Starring Steve Carell

I saw a production of Uncle Vanya with Steve Carell as Uncle Vanya; modern dress; starry cast certainly with Steve Carell. It was a Saturday matinee audience. They are different from an evening audience.

I had a great seat, four seats in from the center aisle about 5 rows from the front. Three stylish women of a certain age sat beside me from the aisle in. They sat and settled, sort of. The woman to my right had a malleable plastic bag of nuts she bought in the lobby. She ate the nuts one at a time. Such discipline-not a handful of nuts, but one at a time.  Her hand slowly burrowed into the bag, pulled out one nut and ate it slowly. This continued beyond the show starting. Slowly the hand burrowed deeper and deeper into the bag, making a bit of noise—crunch etc. Until I had to lean towards her and whisper: “Are you almost finished?” She immediately put the bag away without comment.
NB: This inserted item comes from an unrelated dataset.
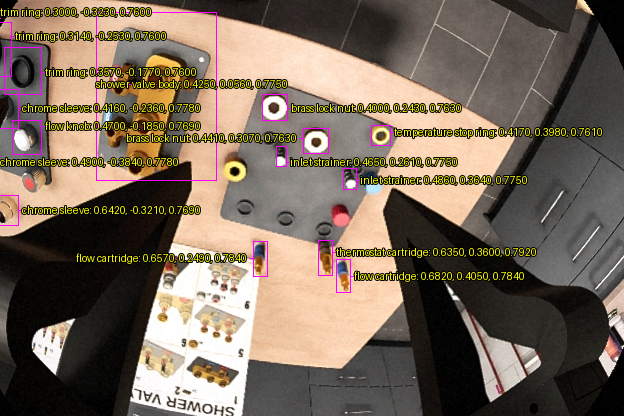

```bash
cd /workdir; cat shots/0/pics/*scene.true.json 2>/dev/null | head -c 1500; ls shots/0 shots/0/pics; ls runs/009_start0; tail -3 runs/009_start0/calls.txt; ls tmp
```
The show progressed. Uncle Vanya railed against the Professor (a wonderful Alfred Molina) about his lot in life. Dr. Astrov (William Jackson Harper) lamented how tired he was, but never sat down to talk to Marina (Mia Katigbak) the housekeeper to indicated he was tired. Sonia (Alison Pill) pined for the Astrov. I always get heartsick for her. The woman on the end fussed in her purse. She fussed so much in her purse that the two people in front of her kept turning around to try and get her attention to STOP!!

At intermission, the woman in front of the fusser turned and asked in an annoyed voice, “What were you doing for the whole act. You disturbed people with your fussing.” The ‘fusser’ said in a hurt/annoyed voice: “I was looking for my medication!” Hmm I didn’t think the production was that stressful.  She was looking for her medication? Yikes.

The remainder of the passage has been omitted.